As might be expected from a medievalist, the past is precisely evoked; childhood memories of collecting ‘empty bottles for the threepenny deposits’ and ‘childish knuckleprints in polystyrene tiles’ jostle with apparently Victorian ‘places where there are still gas lamps and the warm shit from horse-drawn trams and drays.’ The nightmarish quality of the disassociation which can be experienced in ‘real life’ is also painfully convincing; ‘I check my pulse as if it belongs to someone else, write down a sequence of digits I don’t understand and will lose later on.’ The moon of the front cover is both the observed harvest moon of today and the location of the 1960s space race, the heady excitement of men on the moon, UFO sightings and the transitory pull of gravity.   

 

The front cover of the pamphlet (crafted by the author) superimposes a forensically detailed line drawing of snarling wolves surrounding a figure(bizarrely dressed in space helmet and frogged jacket) onto a misty partial view of the moon. The visor of the helmet is blank, in an abdication of identity which resonates through this disturbingly gripping, darkly comic book, in which the eponymous Big Bad Wolf pops up like the baddie in the pantomime.
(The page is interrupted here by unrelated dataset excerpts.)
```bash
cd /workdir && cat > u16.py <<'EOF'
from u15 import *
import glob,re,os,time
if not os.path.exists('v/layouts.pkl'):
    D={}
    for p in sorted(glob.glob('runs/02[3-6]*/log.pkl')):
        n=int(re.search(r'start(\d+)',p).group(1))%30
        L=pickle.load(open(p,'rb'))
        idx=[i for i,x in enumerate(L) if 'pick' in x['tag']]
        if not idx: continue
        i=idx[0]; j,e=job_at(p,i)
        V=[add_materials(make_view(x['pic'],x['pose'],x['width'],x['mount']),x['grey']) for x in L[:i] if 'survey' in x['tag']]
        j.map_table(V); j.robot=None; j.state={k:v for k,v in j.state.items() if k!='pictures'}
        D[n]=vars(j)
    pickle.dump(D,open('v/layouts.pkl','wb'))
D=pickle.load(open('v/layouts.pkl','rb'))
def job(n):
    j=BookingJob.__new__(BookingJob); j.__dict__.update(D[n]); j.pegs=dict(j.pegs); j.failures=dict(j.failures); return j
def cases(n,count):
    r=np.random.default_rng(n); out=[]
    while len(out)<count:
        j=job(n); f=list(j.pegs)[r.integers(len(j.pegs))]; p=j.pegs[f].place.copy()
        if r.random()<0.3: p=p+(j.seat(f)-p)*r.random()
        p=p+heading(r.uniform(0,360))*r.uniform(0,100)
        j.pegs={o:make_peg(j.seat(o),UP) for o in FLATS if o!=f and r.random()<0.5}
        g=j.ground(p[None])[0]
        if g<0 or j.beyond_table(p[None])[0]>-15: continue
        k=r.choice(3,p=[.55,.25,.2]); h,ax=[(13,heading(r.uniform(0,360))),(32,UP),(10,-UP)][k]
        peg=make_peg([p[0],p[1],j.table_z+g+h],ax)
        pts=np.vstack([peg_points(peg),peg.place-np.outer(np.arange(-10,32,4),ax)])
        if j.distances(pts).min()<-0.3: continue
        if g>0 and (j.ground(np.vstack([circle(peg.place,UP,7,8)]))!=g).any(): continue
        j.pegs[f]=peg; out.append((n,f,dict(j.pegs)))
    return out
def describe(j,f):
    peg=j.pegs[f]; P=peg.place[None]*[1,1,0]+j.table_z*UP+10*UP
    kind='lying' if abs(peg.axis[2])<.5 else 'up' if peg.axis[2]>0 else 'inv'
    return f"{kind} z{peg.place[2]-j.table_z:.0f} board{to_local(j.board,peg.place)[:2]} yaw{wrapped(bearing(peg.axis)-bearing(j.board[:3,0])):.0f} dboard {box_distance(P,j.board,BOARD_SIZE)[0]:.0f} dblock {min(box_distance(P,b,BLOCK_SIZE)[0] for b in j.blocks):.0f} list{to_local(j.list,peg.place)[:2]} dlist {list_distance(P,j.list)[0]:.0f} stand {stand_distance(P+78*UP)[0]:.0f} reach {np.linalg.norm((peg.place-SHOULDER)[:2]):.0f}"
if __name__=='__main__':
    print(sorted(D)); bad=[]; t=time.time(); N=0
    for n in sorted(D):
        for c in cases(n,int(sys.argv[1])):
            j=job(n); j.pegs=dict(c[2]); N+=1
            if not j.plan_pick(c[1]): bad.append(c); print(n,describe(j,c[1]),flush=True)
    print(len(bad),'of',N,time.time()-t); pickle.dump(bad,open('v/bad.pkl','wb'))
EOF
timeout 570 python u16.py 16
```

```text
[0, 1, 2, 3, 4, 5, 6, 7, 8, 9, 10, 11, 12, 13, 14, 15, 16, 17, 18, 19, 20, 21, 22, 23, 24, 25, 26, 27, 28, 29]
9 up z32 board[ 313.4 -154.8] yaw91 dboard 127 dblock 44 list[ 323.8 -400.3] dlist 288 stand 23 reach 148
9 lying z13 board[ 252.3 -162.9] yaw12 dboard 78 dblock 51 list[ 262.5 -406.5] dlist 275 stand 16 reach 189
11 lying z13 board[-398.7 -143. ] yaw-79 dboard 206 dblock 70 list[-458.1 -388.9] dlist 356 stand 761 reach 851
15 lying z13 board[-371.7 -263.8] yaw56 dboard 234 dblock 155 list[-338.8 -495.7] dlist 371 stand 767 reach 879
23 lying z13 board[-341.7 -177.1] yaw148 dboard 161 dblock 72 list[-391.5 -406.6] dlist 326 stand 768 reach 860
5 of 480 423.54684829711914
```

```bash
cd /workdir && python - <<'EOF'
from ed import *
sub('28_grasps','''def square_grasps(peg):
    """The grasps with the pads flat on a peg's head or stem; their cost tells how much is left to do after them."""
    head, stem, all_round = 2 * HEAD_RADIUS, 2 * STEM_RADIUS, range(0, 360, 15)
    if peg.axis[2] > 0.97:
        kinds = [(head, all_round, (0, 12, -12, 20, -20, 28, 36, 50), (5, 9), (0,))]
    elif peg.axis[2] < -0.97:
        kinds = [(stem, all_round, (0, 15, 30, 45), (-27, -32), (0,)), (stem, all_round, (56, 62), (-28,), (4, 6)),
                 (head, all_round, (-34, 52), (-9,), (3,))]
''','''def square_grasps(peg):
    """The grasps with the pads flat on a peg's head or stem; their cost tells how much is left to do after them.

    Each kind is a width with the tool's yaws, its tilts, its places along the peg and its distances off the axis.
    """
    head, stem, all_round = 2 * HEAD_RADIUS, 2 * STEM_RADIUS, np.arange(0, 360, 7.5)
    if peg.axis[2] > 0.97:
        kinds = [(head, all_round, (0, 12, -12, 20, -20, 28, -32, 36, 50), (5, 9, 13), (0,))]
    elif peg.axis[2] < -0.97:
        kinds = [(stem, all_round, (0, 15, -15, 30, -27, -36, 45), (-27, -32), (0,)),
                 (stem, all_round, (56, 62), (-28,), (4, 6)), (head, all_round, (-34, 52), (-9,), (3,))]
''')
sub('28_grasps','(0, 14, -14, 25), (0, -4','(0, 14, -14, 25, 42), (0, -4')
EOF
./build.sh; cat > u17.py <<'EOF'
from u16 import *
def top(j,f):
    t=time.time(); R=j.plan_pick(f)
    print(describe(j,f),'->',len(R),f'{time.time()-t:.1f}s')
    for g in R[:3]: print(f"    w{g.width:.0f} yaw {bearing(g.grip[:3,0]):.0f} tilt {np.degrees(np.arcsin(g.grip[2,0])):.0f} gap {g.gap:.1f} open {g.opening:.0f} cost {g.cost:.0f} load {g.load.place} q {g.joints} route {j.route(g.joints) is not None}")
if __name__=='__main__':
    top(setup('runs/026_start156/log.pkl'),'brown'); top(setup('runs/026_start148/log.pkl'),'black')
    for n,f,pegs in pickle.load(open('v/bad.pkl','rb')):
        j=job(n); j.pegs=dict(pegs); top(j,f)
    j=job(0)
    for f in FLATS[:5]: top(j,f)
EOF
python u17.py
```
By turn sinister, benign, world weary, the BBW grows into a complex and addictive raconteur, guide and alter ego. But we can never be sure where we are or where we will be led; ‘the data’s inconclusive, winking digits demanding caution while confirming the lack of alternatives.’ Likewise, the precise genre of the writing resists a simple interpretation; unlike previous chapbooks there are no titles to individual sections but there are narrative threads in this ‘space age folklore’ , to use the subtitle, suggestive of prose. Here is the best possible synthesis of prose and poetry, which teases its reader.  The opening page acknowledges this process: ‘Sometimes the most important decisions come down to generic tropes and narratives expectations’ we are told, but such expectations are only established in order to be subverted.

 

That said, the narrator comes to an accommodation with the BBW – he is ‘not so big or bad, so I invite him round for tea every once in a while’ to discuss, among other topics, ‘a trend towards personal redemption and a wider morality in current comedy shows.’ Hardwick is open about living with mental health issues (The Lithium Codex records the impact on him of that particular ‘remedy’ for one of his diagnoses); we are left feeling that we may all have genetic threads of the wolfish within us, and can spend time coming to terms with those shadow selves within us. The story comes to an end of sorts, or at least pauses for breath as ‘the light fades and the howling starts, gathering darkness into a concert of freedom and need.’ I cannot be alone in eagerly awaiting the next instalment in the fairy story.  

 

 

Hannah Stone

 

 

This pamphlet is available by subscription from The Hedgehog Poetry Press or direct from the author

 

 

Hannah Stone is the author of Lodestone (Stairwell Books, 2016), Missing Miles (Indigo Dream Publishing, 2017), Swn y Morloi (Maytree Press, 2019) and several collaborations, including Fit to Bust with Pamela Scobie (Runcible Spoon, 2020). She convenes the poets/composers forum for Leeds Lieder, curates Nowt but Verse for Leeds Library, is poet-theologian in Virtual Residence for Leeds Church Institute and editor of the literary journal Dream Catcher. Contact her on hannahstone14@hotmail.com for readings, workshops or book purchases.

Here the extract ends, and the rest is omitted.